El caso es que nos tomábamos el viaje con calma, habíamos salido pronto e íbamos sobrados de tiempo, por lo que aprovechamos para observar el paisaje que, en otros viajes más acelerados, pasaba por nuestro lado sin que, en realidad, viéramos nada. Mirábamos, pero no veíamos.

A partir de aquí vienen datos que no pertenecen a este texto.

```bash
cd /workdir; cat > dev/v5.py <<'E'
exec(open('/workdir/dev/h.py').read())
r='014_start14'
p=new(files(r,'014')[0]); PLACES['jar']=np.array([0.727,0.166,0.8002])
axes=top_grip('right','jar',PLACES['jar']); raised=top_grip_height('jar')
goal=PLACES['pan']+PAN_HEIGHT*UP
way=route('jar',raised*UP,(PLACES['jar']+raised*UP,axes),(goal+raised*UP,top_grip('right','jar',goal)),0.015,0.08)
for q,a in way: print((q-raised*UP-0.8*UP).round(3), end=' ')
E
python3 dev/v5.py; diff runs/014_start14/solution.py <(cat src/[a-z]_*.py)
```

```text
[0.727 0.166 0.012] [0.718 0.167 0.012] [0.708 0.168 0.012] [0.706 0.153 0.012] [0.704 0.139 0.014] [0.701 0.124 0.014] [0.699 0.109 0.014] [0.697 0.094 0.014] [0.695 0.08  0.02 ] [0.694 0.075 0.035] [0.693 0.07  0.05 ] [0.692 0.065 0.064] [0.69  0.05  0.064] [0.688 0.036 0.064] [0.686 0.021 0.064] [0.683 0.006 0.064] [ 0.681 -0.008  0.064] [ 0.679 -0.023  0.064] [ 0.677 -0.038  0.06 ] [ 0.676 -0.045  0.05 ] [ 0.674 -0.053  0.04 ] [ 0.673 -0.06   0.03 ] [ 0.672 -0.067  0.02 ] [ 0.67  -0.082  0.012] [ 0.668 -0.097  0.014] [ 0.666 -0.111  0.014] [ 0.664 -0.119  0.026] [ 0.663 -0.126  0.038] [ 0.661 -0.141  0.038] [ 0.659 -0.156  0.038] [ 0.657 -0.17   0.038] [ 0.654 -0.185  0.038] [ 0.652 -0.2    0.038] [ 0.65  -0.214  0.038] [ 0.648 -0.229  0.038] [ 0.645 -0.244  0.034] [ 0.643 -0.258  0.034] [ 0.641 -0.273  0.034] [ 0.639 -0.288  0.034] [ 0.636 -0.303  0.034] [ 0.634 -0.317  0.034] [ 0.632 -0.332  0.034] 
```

La primera en darse cuenta de aquello fue la amiga de una amiga que se nos había adosado a última hora, ya que la huelga de autobuses que sufríamos desde hacía quince días le impedía llegar a Santander, donde vivía su familia. O eso decía ella, porque los trenes y aviones funcionaban perfectamente. Pero es que hay gente de autobuses, como hay gente de trenes, aviones o bicicletas. Y para ellos, cambiar el medio de transporte que tienen asignado para su vida se convierte en un auténtico drama. Mi tía Pilarín, por ejemplo, jamás subió a un vehículo que no fuera un autobús de La Mediterránea. Lo gracioso del tema, lo raro, y que nadie se ha molestado en estudiar, es que La Mediterránea sólo iba a Valencia  y ella sin embargo se recorrió casi toda España en unos pocos años. ¿Cómo fue eso posible? Ni idea, por más que lo pienso no se me ocurre una solución, pero ya sabéis que últimamente ando un poco cansado y razono con dificultad. 
Mirad, no me cansaré de repetíroslo: si os fijáis un poco, si os quitáis las legañas de los ojos, enfocáis a vuestro alrededor y abrís esos cerrojos que aprisionan vuestras mentes de niño que, aunque no lo creáis, sobreviven bajo toda la basura que la vida nos va acumulando en nuestras cabezas (me refiero al interior, pero hay gente que también la acumula en el exterior…),  descubriréis fácilmente el secreto de todo esto como yo lo hice. Bueno, a algunos os costará más, que ya nos conocemos, pero tarde o temprano veréis lo que ahora os está vedado y todo encajará como las piezas de un puzzle. Pilarín en cambio nunca se enteró de nada, os lo aseguro, ni ella ni nadie de esa rama de mi familia, benditos sean. Ellos, como os dije, llenan su vida con viajes en La Mediterránea o similares, sin más historias, y parecen felices, eso sí.

Bueno, a lo que íbamos.

Como os contaba, la primera en verlo fue la chica aquella, ¿cómo se llamaba?.... Rocío o algo así… sí, Rocío. Habíamos puesto la radio porque la conversación decaía por momentos, llevábamos ciento  y pico kilómetros de viaje y los temas típicos entre desconocidos ya los habíamos gastado. Sabíamos nuestro estado civil, estudios, composición familiar y viajes realizados en los últimos veranos. Alguien propuso poner música y mientras intentábamos sintonizar una emisora que se oyera decentemente (la radio sólo emitía ruidos raros, como interferencias), aquella mujer gritó: “¡cooooooño!”.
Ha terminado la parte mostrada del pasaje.